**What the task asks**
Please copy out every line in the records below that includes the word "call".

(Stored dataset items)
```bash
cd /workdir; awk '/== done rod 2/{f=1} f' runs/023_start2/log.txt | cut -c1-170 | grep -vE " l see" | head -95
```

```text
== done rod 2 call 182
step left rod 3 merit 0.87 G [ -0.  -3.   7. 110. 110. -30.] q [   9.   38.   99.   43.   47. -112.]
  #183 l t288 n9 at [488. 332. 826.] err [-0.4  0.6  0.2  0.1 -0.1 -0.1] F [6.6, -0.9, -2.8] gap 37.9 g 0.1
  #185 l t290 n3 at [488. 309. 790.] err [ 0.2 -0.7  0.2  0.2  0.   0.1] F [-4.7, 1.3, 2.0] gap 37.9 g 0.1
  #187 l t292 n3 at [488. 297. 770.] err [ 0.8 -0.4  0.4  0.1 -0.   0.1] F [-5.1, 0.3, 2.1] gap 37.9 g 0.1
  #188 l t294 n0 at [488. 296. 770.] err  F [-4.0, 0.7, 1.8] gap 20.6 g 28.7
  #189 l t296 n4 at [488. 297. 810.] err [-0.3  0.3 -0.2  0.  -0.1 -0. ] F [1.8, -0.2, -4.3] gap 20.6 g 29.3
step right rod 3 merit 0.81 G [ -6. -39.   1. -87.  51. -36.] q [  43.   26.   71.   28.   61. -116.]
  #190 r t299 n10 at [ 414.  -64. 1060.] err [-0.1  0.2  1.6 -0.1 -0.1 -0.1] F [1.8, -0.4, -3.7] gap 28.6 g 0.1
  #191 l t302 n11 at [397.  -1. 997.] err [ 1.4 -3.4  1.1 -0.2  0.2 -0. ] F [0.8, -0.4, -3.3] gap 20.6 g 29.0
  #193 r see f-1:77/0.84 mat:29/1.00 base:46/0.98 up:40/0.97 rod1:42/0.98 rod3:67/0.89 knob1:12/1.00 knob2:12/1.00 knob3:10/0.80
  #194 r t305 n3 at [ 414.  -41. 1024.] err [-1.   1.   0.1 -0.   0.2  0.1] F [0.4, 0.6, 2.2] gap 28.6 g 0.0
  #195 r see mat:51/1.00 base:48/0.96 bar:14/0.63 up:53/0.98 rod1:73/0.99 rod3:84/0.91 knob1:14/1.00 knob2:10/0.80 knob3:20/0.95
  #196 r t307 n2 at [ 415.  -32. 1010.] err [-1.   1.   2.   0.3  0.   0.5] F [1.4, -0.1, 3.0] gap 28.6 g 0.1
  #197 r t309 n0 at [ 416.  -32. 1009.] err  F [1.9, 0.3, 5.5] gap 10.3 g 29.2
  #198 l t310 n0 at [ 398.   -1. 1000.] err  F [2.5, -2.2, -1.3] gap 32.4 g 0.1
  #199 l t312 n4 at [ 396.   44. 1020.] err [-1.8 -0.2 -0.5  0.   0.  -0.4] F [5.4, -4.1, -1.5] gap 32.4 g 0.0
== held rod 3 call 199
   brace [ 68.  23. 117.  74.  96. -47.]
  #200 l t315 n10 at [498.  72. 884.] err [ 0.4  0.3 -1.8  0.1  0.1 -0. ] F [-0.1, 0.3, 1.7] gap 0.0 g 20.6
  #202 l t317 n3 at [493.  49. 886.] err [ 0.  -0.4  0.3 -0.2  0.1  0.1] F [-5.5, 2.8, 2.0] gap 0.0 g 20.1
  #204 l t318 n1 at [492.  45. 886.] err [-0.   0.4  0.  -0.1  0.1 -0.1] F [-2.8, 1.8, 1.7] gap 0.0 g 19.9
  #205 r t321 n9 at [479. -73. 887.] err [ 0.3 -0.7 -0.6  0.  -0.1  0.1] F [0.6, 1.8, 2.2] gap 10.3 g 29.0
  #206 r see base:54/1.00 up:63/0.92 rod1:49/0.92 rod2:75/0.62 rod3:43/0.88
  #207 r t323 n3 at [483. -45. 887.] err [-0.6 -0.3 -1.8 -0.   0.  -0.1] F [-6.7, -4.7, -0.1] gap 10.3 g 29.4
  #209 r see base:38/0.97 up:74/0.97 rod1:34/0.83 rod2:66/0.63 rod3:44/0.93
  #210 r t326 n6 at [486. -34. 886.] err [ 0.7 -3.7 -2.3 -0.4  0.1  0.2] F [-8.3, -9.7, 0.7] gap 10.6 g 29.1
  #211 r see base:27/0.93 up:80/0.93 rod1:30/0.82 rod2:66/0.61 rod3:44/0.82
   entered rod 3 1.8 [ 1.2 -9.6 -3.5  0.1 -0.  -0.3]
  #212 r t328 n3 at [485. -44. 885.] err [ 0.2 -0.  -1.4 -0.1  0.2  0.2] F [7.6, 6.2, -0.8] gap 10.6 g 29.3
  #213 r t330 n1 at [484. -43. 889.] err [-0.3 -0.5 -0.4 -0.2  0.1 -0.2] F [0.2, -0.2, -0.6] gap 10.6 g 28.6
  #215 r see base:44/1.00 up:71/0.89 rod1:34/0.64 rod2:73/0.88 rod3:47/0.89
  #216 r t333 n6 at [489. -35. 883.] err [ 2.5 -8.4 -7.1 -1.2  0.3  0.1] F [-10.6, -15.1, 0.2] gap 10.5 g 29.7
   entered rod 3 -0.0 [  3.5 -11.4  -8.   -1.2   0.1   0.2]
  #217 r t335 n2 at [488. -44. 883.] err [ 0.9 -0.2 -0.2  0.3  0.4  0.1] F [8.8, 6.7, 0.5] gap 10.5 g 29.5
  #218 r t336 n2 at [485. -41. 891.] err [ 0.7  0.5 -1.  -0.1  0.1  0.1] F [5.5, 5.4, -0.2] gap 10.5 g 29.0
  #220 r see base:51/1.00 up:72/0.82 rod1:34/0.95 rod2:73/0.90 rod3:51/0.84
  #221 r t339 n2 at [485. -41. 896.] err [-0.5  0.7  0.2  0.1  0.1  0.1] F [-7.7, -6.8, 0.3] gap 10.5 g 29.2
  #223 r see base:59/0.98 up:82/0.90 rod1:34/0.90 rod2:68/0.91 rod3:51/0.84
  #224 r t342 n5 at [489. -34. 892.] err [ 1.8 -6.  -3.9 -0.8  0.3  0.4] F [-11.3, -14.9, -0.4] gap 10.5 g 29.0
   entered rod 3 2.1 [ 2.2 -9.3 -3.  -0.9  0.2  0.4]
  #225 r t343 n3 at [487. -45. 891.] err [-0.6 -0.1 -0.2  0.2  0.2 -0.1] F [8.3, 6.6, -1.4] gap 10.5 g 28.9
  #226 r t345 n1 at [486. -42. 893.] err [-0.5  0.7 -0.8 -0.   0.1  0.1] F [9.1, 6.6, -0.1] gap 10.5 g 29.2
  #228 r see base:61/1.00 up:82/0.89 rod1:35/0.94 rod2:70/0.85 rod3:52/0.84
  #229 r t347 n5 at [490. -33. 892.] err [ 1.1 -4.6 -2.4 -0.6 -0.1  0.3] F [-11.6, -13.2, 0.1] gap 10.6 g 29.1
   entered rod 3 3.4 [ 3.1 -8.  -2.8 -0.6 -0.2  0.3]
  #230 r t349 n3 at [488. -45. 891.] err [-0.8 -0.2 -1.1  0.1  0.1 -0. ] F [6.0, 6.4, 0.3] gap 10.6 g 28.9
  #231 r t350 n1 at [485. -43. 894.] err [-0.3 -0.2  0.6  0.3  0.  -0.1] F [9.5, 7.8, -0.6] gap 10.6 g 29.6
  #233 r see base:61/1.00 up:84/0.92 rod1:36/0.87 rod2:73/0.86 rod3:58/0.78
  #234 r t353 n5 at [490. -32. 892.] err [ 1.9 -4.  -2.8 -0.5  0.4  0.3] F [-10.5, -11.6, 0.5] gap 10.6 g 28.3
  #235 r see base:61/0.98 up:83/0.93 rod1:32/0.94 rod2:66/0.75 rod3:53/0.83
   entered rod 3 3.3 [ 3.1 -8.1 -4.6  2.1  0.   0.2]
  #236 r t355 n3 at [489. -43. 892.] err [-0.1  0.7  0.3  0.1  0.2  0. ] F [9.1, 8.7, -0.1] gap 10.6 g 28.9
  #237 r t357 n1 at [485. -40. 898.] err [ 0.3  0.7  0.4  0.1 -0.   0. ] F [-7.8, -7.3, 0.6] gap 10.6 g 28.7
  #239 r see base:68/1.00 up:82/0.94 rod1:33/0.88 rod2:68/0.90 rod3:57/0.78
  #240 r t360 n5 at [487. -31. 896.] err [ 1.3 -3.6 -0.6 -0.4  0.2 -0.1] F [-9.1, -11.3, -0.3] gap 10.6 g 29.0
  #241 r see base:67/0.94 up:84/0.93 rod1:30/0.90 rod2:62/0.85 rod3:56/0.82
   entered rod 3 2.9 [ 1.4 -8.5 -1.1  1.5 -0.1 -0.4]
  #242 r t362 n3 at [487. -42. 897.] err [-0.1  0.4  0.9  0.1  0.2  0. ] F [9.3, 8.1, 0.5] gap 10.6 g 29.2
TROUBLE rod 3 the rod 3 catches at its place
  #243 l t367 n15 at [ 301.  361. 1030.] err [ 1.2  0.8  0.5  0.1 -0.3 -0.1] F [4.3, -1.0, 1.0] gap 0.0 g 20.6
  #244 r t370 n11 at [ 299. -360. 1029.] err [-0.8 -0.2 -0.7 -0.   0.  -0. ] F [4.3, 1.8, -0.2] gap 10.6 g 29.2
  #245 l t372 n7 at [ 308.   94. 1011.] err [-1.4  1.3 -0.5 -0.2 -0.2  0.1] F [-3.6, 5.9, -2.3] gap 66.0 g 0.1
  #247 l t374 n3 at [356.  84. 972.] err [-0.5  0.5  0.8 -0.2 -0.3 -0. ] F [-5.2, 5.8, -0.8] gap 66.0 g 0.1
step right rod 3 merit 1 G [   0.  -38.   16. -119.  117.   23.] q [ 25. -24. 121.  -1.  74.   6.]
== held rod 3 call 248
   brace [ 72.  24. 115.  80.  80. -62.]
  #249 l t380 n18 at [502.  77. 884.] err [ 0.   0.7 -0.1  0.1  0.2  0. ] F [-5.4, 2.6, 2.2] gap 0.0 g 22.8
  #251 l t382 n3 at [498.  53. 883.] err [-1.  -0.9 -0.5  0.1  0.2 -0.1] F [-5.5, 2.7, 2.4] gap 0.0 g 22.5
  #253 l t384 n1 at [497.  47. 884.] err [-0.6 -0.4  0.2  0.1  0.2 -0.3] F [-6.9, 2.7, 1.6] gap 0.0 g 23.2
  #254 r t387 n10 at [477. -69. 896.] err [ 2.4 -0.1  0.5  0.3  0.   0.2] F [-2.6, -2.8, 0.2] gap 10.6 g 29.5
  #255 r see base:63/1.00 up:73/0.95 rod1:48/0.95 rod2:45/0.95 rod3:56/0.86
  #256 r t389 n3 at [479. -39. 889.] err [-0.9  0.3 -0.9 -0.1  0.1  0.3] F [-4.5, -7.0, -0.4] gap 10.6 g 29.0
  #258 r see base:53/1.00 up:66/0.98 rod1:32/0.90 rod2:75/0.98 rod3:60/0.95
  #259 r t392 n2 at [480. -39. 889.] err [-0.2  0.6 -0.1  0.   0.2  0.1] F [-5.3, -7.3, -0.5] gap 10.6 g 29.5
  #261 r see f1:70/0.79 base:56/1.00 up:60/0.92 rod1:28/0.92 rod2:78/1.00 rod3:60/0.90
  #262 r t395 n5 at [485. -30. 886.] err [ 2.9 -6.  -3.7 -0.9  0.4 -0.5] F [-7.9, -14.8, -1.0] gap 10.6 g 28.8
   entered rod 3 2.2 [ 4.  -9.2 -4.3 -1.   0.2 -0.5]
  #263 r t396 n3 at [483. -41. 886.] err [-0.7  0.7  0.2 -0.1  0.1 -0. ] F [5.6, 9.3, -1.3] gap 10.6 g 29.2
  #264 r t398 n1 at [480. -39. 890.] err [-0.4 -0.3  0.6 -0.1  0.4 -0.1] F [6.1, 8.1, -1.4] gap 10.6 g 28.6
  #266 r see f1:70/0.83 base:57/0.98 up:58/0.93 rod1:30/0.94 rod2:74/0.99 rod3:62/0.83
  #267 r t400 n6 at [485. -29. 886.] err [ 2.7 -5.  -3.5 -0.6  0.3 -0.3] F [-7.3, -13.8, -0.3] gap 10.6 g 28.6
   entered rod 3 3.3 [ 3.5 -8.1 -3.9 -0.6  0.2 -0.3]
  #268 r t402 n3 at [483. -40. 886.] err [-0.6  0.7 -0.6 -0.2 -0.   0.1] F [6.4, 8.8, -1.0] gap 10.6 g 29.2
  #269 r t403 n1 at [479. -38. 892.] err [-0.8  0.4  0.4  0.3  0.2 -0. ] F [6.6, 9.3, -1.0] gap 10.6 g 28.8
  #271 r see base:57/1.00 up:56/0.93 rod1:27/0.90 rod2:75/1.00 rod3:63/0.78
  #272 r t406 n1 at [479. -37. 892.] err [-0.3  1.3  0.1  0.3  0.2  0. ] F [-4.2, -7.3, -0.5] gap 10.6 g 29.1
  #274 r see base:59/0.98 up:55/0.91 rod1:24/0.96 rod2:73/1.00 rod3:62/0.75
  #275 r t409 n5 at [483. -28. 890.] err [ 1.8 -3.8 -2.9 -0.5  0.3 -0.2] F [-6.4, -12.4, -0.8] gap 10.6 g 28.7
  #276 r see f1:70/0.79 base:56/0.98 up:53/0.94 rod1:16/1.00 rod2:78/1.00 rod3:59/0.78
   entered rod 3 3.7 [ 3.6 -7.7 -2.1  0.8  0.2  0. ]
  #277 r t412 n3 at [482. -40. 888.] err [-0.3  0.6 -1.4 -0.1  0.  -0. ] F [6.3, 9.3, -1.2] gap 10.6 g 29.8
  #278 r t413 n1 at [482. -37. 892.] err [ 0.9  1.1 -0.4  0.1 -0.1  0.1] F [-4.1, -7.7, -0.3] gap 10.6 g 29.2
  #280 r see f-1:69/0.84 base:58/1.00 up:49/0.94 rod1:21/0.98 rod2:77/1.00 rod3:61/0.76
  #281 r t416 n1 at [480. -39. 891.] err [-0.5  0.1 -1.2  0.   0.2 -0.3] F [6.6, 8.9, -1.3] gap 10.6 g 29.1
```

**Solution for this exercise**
== done rod 2 call 182
== held rod 3 call 199
== held rod 3 call 248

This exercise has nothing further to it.